One of the many, many unpleasant things about the rightwards trend in modern politics is that we have to engage with things we’d rather not. The Nazis were unpleasant enough when they were just the bad guys in an Indiana Jones movie; now that they’re walking through the streets with placards it’s all a bit much.

On that note, it’s time once again to bring up Nigel Farage, an unlikeable mollusc who somehow gained sentience and learned to wear a suit. Farage was the chief agitator for Britain’s exit from the European Union, a move which hasn’t even happened yet but has already proved disastrous. That’s right: Brexit is so stupid it can travel through time and ruin things before it even happens.

Last week, as either of my regular readers will know, British Prime Minister Theresa May finally got the bare bones of a Brexit agreement settled with the rest of the EU. She then brought this draft agreement home and was absolutely crucified by the press, her own party, the opposition party, Twitter, the old, the young, and probably several fictional characters as well.
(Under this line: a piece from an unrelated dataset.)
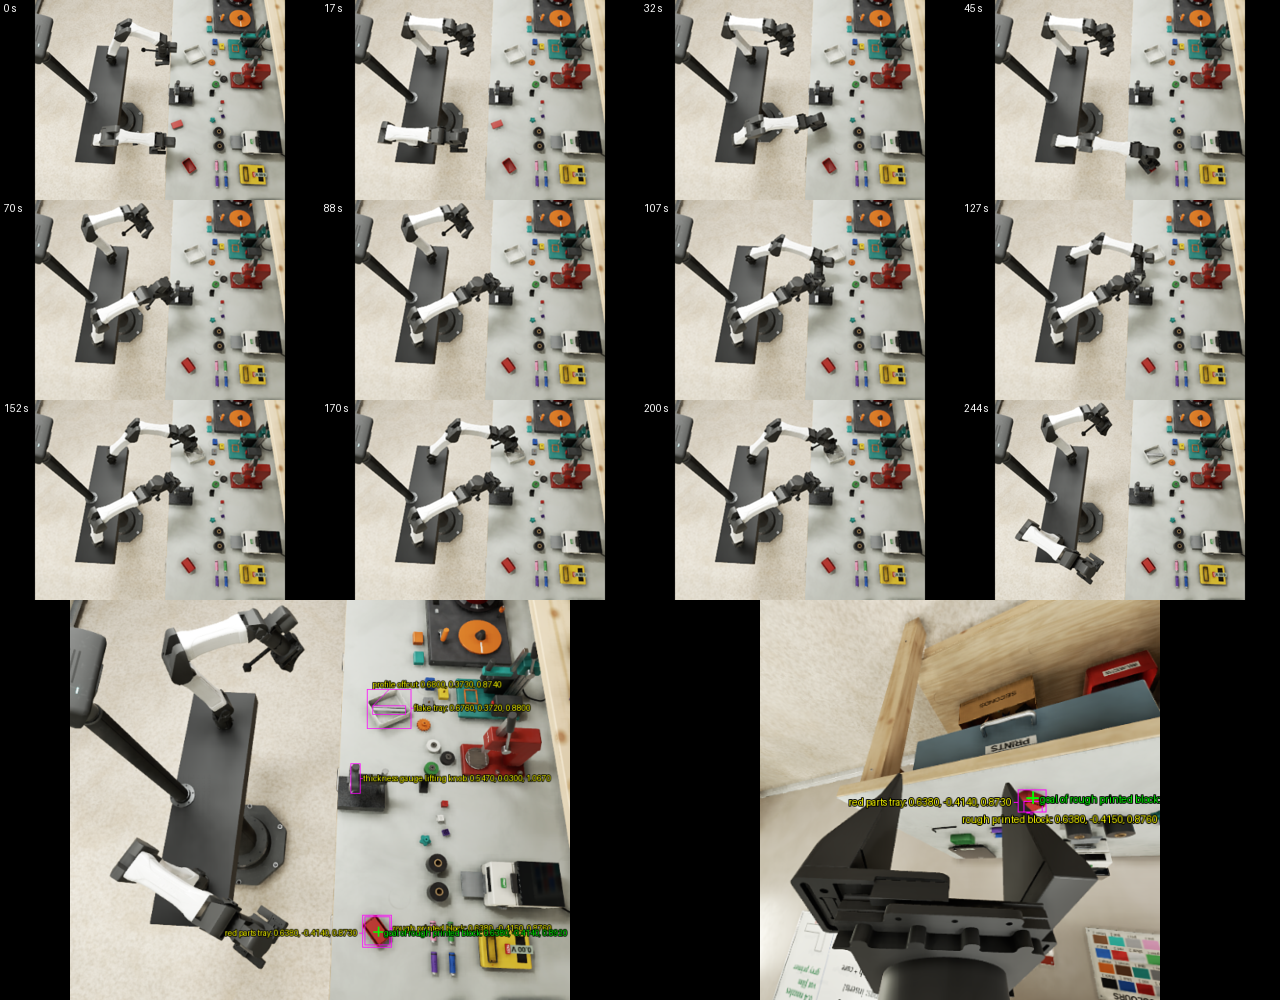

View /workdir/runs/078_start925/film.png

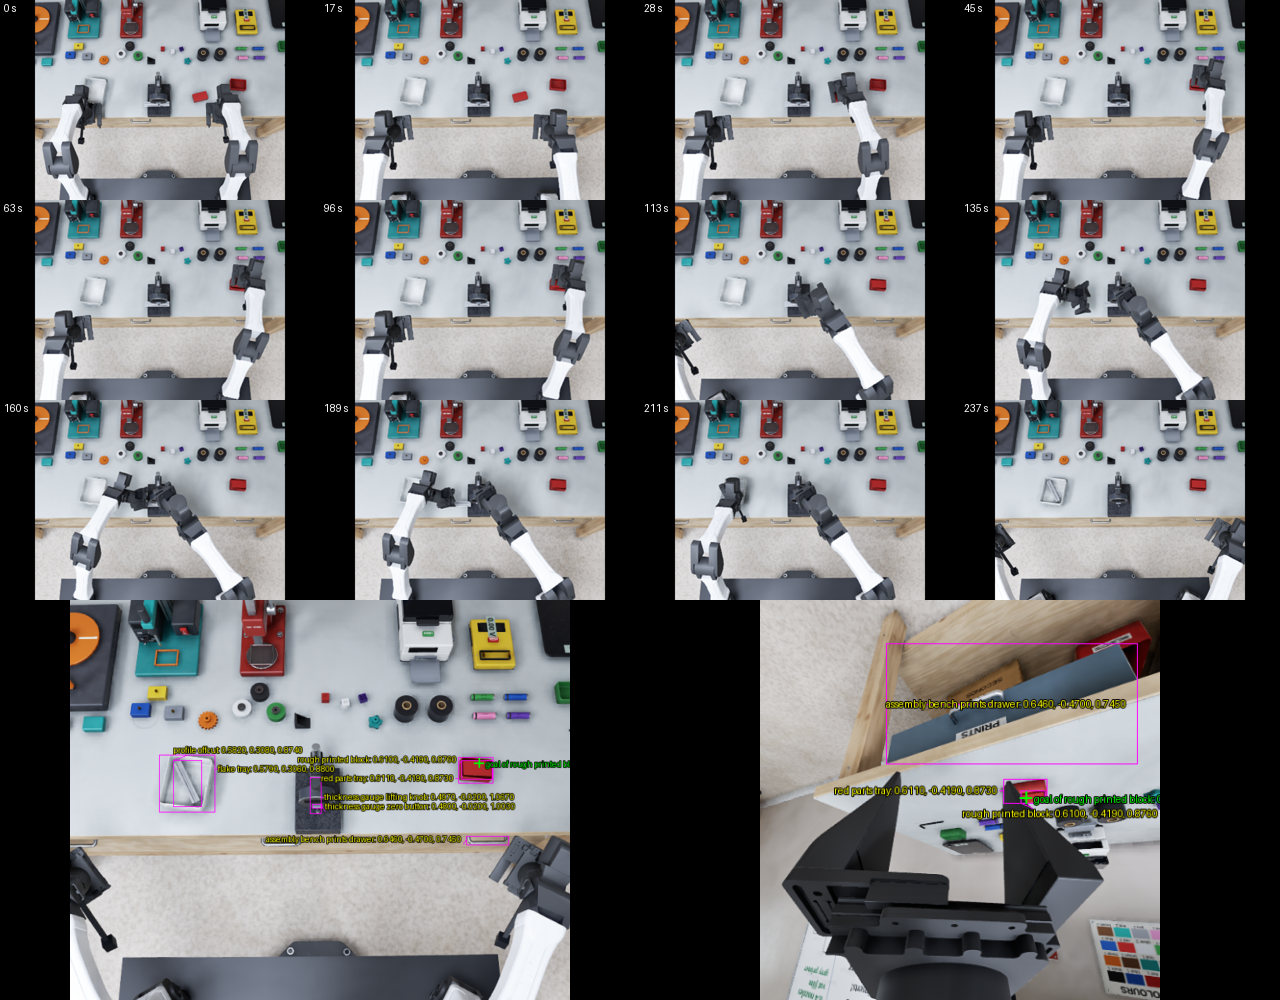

Mrs. May, of course, faced an impossible task. Her fellow Conservative Party members have been casting avaricious glances at her seat since the moment she took over from David Cameron, and whatever deal May brought back would have been pounced upon as a sign of her incompetence.

Amusingly, one of the numerous government ministers to resign in protest was Dominic Raab, who, until his resignation, had been the Minister for Brexit. He had, in recent weeks, admitted that he was previously unaware that the Dover-Calais sea crossing was essential to British trade. Sometimes the truth is damning enough all on its own, so to recap: Dominic Raab had no idea that the massive port opposite France was important to British trade with Europe, and was so otherwise incompetent that he resigned in protest at a deal that HE NEGOTIATED.

Of course, the hard-line Brexiteers are leaping to the fore, explaining how the proposed deal is terrible and how everything would be better if Britain either a) left the EU with no deal at all or b) put one of them in charge. Or c) both of the above.

The most recognisable name to emerge from this mess is Boris Johnson, the bloviating Etonian caricature and former mayor of London who seems utterly convinced that attaining the role of Prime Minister will fix his seething daddy issues. (It won’t.)

According to an eagle-eyed member of the public on Twitter, Boris was spotted on Thursday meeting with… Nigel Farage.

So, the far-right-wing campaigner who pressured for Brexit in the first place has met with a man who wants to be Prime Minister at any cost. Boris, for his part, seemed unhappy with being photographed in Farage’s company. Whilst this is a natural reaction to being documented near Farage when you’re not actively spitting on him, why was the normally publicity-hungry Mr. Johnson suddenly so shy?

It’s worth noting that it’s daylight in this picture. It’s the middle of winter and as such gets dark about 4:30 in the afternoon in the UK, so we can put a reasonable timestamp on Boris and Farage’s lunch date. It was certainly BEFORE Farage, without naming names, Tweeted that “For the first time in months, I feel optimistic. There is an opportunity to select a new leader who is a genuine Brexiteer. This must be somebody with a bold vision for a clean Brexit and they would command huge support out in this country.[sic]”

Whoever could he mean?!

Expect Boris Johnson to challenge Theresa May for the Conservative Party leadership some time on Monday.